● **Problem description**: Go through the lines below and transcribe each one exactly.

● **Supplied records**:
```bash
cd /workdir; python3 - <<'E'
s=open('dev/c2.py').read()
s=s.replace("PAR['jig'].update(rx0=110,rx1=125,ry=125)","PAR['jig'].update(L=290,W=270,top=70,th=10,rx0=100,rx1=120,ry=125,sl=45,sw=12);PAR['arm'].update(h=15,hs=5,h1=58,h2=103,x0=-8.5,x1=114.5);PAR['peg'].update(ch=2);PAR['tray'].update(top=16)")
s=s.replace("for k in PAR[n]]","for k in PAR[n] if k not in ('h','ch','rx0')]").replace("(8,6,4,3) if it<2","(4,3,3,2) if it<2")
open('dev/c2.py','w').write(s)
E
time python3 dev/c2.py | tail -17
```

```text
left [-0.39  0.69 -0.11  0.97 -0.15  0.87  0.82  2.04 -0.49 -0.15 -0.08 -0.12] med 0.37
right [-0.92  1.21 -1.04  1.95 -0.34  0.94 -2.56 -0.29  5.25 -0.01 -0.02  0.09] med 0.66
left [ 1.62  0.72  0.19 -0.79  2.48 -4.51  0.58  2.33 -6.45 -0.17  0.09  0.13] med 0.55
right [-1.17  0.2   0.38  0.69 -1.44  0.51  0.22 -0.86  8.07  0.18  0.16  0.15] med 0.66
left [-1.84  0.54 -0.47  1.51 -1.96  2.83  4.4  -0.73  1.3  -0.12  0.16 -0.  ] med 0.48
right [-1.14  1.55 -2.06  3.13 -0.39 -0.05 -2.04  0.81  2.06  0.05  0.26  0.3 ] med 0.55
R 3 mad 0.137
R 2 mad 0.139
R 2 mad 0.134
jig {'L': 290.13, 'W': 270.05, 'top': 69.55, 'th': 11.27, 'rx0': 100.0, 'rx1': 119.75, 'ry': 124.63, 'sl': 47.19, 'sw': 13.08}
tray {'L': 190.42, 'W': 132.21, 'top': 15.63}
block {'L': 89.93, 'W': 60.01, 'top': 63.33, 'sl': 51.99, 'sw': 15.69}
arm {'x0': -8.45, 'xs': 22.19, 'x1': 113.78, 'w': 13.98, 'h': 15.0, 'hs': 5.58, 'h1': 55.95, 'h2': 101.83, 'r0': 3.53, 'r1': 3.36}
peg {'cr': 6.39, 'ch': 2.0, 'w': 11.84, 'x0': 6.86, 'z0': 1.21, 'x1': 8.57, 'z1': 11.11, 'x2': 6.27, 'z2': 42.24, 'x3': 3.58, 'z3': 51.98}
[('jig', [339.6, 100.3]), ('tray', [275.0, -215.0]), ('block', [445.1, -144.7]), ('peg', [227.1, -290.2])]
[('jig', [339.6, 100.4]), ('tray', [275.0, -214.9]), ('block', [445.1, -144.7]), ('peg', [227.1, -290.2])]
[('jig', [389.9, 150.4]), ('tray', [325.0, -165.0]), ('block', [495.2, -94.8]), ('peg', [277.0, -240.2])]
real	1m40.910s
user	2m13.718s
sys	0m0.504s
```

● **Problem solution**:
```bash
cd /workdir; python3 - <<'E'
s=open('dev/c2.py').read()
s=s.replace("PAR['jig'].update(rx0=110,rx1=125,ry=125)","PAR['jig'].update(L=290,W=270,top=70,th=10,rx0=100,rx1=120,ry=125,sl=45,sw=12);PAR['arm'].update(h=15,hs=5,h1=58,h2=103,x0=-8.5,x1=114.5);PAR['peg'].update(ch=2);PAR['tray'].update(top=16)")
s=s.replace("for k in PAR[n]]","for k in PAR[n] if k not in ('h','ch','rx0')]").replace("(8,6,4,3) if it<2","(4,3,3,2) if it<2")
open('dev/c2.py','w').write(s)
E
time python3 dev/c2.py | tail -17
```

```text
left [-0.39  0.69 -0.11  0.97 -0.15  0.87  0.82  2.04 -0.49 -0.15 -0.08 -0.12] med 0.37
right [-0.92  1.21 -1.04  1.95 -0.34  0.94 -2.56 -0.29  5.25 -0.01 -0.02  0.09] med 0.66
left [ 1.62  0.72  0.19 -0.79  2.48 -4.51  0.58  2.33 -6.45 -0.17  0.09  0.13] med 0.55
right [-1.17  0.2   0.38  0.69 -1.44  0.51  0.22 -0.86  8.07  0.18  0.16  0.15] med 0.66
left [-1.84  0.54 -0.47  1.51 -1.96  2.83  4.4  -0.73  1.3  -0.12  0.16 -0.  ] med 0.48
right [-1.14  1.55 -2.06  3.13 -0.39 -0.05 -2.04  0.81  2.06  0.05  0.26  0.3 ] med 0.55
R 3 mad 0.137
R 2 mad 0.139
R 2 mad 0.134
jig {'L': 290.13, 'W': 270.05, 'top': 69.55, 'th': 11.27, 'rx0': 100.0, 'rx1': 119.75, 'ry': 124.63, 'sl': 47.19, 'sw': 13.08}
tray {'L': 190.42, 'W': 132.21, 'top': 15.63}
block {'L': 89.93, 'W': 60.01, 'top': 63.33, 'sl': 51.99, 'sw': 15.69}
arm {'x0': -8.45, 'xs': 22.19, 'x1': 113.78, 'w': 13.98, 'h': 15.0, 'hs': 5.58, 'h1': 55.95, 'h2': 101.83, 'r0': 3.53, 'r1': 3.36}
peg {'cr': 6.39, 'ch': 2.0, 'w': 11.84, 'x0': 6.86, 'z0': 1.21, 'x1': 8.57, 'z1': 11.11, 'x2': 6.27, 'z2': 42.24, 'x3': 3.58, 'z3': 51.98}
[('jig', [339.6, 100.3]), ('tray', [275.0, -215.0]), ('block', [445.1, -144.7]), ('peg', [227.1, -290.2])]
[('jig', [339.6, 100.4]), ('tray', [275.0, -214.9]), ('block', [445.1, -144.7]), ('peg', [227.1, -290.2])]
[('jig', [389.9, 150.4]), ('tray', [325.0, -165.0]), ('block', [495.2, -94.8]), ('peg', [277.0, -240.2])]
real	1m40.910s
user	2m13.718s
sys	0m0.504s
```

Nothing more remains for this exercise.